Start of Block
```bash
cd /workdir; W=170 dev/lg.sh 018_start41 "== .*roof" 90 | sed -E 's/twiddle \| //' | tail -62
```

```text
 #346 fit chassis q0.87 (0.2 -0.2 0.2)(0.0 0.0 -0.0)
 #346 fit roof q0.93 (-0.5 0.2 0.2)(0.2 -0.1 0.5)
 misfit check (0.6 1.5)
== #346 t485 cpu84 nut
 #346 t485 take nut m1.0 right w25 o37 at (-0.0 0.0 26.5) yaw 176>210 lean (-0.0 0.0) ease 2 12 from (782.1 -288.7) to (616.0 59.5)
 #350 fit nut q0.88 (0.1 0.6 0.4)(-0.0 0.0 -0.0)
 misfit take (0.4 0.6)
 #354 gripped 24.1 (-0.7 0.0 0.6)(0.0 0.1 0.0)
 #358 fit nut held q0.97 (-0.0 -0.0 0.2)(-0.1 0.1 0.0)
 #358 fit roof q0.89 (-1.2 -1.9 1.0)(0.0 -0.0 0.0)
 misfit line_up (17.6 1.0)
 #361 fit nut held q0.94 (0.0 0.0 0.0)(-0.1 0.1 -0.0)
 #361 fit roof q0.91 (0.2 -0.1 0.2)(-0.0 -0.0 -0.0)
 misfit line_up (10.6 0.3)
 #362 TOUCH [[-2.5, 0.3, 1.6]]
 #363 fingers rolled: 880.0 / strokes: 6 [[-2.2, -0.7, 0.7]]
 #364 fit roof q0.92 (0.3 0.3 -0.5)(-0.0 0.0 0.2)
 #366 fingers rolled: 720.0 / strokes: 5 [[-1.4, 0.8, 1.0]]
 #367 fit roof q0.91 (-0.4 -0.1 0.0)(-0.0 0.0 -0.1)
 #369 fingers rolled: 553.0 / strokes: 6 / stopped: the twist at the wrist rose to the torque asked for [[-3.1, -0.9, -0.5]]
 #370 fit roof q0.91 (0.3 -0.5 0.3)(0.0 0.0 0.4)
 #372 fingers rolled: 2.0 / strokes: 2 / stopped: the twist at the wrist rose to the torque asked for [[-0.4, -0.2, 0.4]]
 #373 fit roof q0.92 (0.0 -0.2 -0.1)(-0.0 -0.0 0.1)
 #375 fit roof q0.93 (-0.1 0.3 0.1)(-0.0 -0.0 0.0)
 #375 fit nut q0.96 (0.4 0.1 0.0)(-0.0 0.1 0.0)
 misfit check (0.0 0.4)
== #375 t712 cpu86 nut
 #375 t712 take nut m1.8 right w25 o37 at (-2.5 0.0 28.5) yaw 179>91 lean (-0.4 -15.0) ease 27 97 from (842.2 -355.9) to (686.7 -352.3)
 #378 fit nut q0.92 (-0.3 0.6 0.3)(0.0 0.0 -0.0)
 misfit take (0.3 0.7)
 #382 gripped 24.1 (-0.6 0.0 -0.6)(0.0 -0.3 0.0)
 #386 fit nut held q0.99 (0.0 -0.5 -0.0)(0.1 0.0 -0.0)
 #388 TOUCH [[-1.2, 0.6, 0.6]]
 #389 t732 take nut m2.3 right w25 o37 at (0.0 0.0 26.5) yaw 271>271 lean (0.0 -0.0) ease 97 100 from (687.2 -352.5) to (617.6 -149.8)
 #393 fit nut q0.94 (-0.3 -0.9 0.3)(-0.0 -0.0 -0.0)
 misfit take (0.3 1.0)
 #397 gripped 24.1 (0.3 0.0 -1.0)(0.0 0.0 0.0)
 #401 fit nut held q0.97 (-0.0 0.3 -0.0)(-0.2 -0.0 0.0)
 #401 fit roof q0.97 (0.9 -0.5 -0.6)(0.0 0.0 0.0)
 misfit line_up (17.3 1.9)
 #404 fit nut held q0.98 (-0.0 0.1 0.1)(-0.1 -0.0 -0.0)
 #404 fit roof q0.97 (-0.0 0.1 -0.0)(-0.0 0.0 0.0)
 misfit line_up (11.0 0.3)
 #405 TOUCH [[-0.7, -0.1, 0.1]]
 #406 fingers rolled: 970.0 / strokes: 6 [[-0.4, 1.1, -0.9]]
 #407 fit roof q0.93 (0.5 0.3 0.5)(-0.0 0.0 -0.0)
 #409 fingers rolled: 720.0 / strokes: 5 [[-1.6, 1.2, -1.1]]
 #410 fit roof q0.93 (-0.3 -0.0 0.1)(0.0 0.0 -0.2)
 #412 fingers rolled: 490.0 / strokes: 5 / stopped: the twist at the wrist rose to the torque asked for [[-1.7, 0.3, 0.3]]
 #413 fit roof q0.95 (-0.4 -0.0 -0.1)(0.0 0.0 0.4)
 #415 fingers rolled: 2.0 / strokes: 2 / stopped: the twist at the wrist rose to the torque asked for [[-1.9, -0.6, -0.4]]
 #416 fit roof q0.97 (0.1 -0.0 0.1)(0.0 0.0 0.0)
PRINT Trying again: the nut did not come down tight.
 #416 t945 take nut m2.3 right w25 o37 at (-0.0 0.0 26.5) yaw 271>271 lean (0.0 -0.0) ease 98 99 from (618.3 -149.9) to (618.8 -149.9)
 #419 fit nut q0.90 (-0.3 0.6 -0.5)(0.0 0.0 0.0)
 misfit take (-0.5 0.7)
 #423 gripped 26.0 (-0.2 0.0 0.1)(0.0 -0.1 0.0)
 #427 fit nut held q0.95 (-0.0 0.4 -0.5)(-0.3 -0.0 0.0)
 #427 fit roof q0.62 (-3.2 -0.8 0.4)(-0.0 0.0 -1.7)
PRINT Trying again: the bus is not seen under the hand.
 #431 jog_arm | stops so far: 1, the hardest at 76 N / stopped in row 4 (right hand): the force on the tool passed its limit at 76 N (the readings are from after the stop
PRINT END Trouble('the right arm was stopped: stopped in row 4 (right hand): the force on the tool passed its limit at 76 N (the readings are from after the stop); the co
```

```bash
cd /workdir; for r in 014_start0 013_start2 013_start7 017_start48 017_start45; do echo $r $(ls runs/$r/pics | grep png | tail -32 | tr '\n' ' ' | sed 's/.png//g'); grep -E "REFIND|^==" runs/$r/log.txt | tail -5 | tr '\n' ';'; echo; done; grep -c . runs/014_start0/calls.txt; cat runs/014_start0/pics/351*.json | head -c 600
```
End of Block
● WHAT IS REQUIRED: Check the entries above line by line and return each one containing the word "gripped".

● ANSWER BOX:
 #354 gripped 24.1 (-0.7 0.0 0.6)(0.0 0.1 0.0)
 #382 gripped 24.1 (-0.6 0.0 -0.6)(0.0 -0.3 0.0)
 #397 gripped 24.1 (0.3 0.0 -1.0)(0.0 0.0 0.0)
 #423 gripped 26.0 (-0.2 0.0 0.1)(0.0 -0.1 0.0)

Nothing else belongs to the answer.